Presiden Yoon Suk Yeol memantau situasi tersebut, kata kantornya, sementara Menteri Dalam Negeri Lee Sang-min meminta pihak berwenang setempat untuk mengambil langkah-langkah untuk mencegah bahan kimia berbahaya mencemari lingkungan sekitar.

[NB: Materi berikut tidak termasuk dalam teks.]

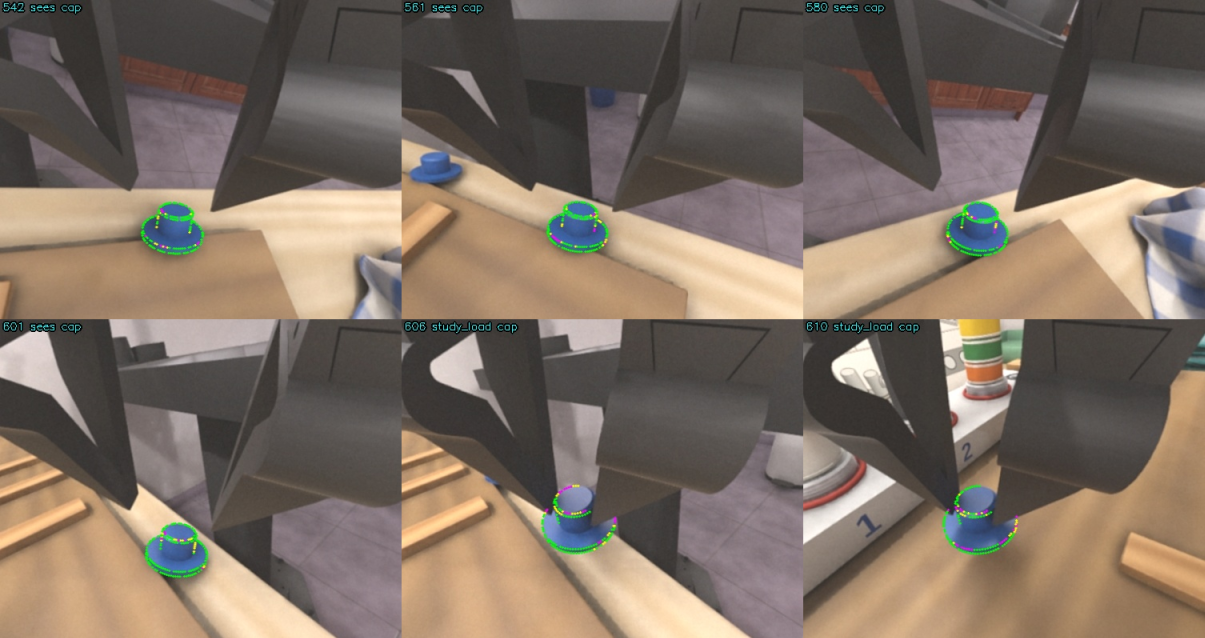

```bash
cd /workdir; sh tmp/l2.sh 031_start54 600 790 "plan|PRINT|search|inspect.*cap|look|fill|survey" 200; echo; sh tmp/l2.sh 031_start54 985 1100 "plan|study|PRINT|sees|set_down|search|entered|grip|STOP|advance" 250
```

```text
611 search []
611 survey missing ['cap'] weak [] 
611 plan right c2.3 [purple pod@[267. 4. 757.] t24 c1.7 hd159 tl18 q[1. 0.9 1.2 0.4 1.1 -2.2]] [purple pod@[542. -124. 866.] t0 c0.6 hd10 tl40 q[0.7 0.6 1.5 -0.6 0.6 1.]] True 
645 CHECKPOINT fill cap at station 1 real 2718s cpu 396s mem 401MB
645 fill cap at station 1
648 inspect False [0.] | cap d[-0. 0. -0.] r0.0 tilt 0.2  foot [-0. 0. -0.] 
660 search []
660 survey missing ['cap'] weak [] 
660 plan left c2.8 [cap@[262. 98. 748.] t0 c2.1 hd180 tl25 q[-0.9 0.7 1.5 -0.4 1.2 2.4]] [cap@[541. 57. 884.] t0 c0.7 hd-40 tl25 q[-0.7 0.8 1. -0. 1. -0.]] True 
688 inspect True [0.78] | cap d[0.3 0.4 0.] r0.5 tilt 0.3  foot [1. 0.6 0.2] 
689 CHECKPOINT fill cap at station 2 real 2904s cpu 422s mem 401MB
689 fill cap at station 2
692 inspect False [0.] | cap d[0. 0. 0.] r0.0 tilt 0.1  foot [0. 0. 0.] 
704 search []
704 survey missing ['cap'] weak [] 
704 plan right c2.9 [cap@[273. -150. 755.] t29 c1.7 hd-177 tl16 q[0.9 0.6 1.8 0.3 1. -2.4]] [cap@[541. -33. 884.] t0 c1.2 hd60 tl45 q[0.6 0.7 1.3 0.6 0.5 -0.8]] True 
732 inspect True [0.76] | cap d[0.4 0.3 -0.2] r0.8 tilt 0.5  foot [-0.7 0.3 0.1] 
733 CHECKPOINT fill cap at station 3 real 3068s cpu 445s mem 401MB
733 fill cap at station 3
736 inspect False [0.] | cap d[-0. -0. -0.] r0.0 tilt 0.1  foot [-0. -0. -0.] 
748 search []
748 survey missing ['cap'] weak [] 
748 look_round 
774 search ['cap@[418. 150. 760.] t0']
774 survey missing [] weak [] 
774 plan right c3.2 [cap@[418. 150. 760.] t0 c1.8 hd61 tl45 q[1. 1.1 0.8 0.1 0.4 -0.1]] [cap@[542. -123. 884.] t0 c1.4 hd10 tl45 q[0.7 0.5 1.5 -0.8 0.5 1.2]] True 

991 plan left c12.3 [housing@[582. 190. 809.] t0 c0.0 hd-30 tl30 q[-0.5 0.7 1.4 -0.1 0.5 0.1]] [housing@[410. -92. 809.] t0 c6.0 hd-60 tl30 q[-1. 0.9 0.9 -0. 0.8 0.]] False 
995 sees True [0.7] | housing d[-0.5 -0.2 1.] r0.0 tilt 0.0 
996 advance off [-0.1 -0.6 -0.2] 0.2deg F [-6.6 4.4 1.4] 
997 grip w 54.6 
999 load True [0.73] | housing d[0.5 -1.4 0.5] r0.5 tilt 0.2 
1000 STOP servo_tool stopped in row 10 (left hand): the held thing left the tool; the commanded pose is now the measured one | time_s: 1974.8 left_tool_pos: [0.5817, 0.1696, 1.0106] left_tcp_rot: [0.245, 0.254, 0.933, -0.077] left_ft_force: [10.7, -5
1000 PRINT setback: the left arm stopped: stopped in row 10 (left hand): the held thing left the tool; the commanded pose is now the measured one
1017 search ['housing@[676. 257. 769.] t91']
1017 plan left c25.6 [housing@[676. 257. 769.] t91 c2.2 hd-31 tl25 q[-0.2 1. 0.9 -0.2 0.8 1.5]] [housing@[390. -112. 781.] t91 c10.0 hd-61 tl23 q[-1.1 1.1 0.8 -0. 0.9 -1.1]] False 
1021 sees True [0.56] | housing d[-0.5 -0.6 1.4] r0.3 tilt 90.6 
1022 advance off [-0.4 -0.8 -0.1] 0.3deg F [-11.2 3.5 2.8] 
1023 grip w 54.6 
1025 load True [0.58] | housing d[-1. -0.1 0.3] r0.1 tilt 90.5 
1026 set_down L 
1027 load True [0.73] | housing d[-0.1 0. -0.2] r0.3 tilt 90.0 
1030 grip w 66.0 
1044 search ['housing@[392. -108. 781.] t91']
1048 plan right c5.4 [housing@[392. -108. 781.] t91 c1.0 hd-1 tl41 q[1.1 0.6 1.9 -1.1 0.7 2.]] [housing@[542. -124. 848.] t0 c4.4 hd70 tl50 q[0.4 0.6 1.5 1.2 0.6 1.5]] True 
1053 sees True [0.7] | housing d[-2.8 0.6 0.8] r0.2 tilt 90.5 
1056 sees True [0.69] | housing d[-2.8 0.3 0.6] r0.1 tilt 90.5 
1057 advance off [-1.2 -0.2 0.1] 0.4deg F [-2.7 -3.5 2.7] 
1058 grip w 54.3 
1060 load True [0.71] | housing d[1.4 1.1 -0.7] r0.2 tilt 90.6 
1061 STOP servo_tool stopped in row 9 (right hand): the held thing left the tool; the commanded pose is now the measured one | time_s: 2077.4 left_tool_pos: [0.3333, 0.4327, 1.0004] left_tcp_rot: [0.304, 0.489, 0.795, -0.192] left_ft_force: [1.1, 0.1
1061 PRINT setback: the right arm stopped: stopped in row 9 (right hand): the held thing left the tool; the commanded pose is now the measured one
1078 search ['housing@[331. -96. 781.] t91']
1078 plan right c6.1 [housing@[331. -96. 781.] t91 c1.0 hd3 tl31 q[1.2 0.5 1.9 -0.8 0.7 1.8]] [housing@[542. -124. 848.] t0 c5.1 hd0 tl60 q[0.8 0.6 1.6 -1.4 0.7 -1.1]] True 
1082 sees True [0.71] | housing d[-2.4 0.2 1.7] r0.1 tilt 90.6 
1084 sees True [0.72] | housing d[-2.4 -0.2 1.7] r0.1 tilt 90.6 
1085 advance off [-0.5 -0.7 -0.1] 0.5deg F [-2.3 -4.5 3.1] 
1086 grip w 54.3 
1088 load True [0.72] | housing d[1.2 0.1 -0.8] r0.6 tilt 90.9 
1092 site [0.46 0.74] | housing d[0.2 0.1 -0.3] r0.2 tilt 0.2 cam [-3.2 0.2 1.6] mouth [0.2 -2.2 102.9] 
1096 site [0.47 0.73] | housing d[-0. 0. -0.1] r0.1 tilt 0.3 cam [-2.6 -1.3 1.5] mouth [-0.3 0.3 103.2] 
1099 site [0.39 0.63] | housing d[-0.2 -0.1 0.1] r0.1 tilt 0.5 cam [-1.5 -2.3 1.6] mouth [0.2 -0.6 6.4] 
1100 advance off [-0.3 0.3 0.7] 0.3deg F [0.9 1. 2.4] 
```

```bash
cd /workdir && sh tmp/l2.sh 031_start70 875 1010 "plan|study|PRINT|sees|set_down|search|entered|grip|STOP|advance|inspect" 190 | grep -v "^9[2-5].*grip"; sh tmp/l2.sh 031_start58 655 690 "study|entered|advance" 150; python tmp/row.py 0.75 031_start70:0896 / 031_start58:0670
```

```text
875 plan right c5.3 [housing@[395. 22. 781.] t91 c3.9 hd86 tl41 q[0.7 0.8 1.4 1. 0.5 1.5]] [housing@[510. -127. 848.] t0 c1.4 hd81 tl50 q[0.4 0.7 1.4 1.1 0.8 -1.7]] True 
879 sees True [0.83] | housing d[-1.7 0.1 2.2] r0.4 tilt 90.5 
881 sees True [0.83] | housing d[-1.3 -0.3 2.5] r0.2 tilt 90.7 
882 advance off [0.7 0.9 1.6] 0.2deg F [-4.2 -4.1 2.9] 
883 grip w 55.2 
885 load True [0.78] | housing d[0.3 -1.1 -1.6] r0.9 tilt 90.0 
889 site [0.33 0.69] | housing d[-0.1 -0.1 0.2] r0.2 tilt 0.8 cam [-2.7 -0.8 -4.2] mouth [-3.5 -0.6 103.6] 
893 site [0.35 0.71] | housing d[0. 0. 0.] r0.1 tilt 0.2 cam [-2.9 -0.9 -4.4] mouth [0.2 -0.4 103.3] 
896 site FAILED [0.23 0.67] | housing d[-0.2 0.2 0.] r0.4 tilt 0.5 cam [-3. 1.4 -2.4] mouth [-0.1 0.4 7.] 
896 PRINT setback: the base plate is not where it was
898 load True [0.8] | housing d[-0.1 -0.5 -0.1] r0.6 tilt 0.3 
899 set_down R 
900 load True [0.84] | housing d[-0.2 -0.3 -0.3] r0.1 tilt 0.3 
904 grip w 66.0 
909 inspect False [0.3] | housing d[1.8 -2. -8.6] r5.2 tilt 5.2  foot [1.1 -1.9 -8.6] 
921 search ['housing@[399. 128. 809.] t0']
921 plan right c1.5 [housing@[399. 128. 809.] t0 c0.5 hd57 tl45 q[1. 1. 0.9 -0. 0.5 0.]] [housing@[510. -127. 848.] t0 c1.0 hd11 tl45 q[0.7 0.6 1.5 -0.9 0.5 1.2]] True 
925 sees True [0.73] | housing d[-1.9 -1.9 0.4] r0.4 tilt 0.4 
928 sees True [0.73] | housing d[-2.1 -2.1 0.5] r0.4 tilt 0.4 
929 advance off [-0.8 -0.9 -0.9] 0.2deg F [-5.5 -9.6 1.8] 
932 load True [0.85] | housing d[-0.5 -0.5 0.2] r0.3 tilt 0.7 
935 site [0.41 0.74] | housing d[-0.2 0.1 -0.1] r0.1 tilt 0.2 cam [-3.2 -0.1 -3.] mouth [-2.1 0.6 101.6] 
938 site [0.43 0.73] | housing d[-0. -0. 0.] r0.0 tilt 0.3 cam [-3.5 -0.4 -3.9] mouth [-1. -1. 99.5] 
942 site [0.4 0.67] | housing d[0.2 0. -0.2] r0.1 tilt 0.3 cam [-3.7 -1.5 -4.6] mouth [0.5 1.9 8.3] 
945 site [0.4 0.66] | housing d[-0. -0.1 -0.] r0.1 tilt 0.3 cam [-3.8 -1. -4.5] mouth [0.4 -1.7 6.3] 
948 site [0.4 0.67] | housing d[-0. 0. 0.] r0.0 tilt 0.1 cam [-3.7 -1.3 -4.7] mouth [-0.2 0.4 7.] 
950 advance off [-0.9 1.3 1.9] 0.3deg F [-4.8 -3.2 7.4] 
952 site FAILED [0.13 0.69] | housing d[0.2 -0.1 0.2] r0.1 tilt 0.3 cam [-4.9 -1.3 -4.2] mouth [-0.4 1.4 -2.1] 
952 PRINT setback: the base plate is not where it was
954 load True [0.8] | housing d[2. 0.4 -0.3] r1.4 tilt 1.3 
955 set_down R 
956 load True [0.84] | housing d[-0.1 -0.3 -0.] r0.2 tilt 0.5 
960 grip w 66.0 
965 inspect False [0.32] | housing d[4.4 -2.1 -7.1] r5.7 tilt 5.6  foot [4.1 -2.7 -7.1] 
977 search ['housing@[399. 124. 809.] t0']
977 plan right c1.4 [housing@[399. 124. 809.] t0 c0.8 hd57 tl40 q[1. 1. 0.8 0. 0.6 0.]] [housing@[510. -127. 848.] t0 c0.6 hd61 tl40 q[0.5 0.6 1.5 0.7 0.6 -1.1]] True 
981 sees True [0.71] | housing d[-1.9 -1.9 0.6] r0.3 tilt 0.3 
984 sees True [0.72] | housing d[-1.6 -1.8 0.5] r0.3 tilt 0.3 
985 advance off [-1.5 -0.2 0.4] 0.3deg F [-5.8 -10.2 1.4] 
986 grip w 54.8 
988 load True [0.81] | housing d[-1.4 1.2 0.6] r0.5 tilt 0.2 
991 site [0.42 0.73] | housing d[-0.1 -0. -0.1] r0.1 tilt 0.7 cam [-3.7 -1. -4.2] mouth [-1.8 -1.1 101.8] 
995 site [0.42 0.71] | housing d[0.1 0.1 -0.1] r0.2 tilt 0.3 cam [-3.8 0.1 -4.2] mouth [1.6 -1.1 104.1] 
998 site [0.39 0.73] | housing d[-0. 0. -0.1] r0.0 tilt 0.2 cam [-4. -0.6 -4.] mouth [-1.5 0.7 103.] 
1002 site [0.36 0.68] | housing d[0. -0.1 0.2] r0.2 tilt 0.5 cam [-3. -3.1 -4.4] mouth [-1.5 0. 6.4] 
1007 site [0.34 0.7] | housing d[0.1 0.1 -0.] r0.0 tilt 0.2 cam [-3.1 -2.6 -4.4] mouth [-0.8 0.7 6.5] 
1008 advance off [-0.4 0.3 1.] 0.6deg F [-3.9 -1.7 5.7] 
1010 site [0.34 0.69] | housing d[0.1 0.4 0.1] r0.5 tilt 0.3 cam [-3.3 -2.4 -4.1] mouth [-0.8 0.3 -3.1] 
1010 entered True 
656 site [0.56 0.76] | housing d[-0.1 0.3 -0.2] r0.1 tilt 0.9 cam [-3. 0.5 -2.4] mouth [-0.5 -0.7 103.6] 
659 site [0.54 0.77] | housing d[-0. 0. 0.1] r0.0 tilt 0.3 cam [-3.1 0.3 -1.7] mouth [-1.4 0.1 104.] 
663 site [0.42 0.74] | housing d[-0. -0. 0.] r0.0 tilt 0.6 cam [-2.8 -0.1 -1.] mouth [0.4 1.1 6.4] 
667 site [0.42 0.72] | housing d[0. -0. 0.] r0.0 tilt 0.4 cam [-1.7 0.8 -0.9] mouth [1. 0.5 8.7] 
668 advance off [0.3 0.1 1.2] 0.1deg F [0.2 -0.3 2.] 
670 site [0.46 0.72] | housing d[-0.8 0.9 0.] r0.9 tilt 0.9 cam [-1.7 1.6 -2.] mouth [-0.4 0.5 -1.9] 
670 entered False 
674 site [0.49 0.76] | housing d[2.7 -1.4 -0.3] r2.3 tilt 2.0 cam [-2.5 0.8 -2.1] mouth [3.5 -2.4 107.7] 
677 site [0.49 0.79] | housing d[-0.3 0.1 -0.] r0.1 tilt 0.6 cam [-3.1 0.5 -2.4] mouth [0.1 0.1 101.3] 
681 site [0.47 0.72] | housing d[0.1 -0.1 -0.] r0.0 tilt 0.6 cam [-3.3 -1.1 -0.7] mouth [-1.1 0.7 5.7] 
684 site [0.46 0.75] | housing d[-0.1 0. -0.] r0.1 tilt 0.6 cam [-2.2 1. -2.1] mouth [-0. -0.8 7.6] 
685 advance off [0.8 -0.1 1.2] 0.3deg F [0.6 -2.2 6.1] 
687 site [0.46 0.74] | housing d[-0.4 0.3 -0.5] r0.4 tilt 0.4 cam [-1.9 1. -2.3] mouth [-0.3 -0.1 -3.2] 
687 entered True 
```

Didirikan pada tahun 2020, Aricell memproduksi baterai litium utama untuk sensor dan perangkat komunikasi radio. Perusahaan ini memiliki 48 karyawan, menurut pengajuan peraturan terbaru dan profil Linkedinnya.
Upaya untuk menghubungi kantor Aricell tidak dijawab.
Perusahaan ini tidak terdaftar di pasar saham Korea Selatan tetapi mayoritas dimiliki oleh S-Connect, menurut peraturan Aricell. S-Connect terdaftar di indeks junior Kosdaq dan sahamnya ditutup turun 22,5%.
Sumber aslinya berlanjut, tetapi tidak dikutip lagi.